Intervenants, journalistes, historiens et politiques… Tous ont  décrit une situation dans laquelle les puissances mondiales « avancent leurs pions » au détriment des populations locales. Les ressources en pétrole, convoitées par tous les grands pays du monde, mettent une pression considérable sur les épaules des peuples autochtones.

Mais c’est un problème lié au gaz qui a déclenché les troubles actuels, dont la clé est en Syrie, comme l’explique Marc Fromager. Le Qatar, afin d’inonder le marché européen de cette ressource, souhaitait construire un oléoduc qui aurait traversé le territoire syrien. Le président syrien, Bachar el-Assad, a refusé, par fidélité envers son allié historique russe, ce qui lui a valu nombre des tentatives de déstabilisations récentes. Son régime dictatorial, détesté par une large partie de la population, s’est révélé plus solide que ne l’escomptaient les Qataris et leurs alliés.
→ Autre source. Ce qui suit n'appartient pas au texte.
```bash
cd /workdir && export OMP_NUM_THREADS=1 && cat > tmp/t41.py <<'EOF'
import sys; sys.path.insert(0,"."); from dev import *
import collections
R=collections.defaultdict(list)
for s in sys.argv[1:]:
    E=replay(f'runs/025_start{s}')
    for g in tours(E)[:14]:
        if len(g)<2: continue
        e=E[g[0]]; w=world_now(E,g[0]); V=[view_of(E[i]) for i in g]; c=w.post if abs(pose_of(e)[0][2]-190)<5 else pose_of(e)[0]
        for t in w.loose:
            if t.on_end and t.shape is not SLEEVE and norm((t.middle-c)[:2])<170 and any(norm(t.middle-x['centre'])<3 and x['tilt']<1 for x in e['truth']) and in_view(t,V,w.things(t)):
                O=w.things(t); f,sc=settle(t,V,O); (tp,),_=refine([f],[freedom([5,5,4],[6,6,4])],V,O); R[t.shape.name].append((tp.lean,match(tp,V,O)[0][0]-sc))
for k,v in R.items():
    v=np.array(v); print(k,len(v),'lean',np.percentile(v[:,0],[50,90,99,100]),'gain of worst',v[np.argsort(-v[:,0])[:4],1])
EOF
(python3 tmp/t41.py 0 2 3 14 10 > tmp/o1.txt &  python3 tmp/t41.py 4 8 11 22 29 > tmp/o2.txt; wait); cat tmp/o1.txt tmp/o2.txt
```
À présent, une majorité de Syriens le soutient, souhaitant que le pays sorte enfin du chaos.
 

La France a trahi les chrétiens d’Orient

Antoine Sfeir, journaliste franco-libanais et directeur des Cahiers d’Orient, regrette amèrement que la France ait trahi son rôle de protectrice des minorités chrétiennes d’Orient. La France avec son « ministre étranger aux affaires » a choisi le camp du Qatar. Il ne fait pas cette dénonciation par amour pour le clan Assad : « Je porte sur mon corps les marques de la police d’Hafez el-Assad, le père de Bachar », rappelle-t-il. Mais l’Occident s’est fait l’allié du pire ennemi des chrétiens d’Orient, l’islam radical sunnite, bien plus extrémiste et destructeur que le régime des mollahs iraniens, par exemple.

Ce contexte mouvant, inquiétant, a été souligné par le Custode de Terre Sainte, le père Pizzabella. Cette année a été au Proche-Orient ce que la Première Guerre mondiale a été pour l’Europe : « Les anciennes règles n’existent plus, affirme-t-il, mais nous ignorons encore à quoi ressembleront les nouvelles règles ».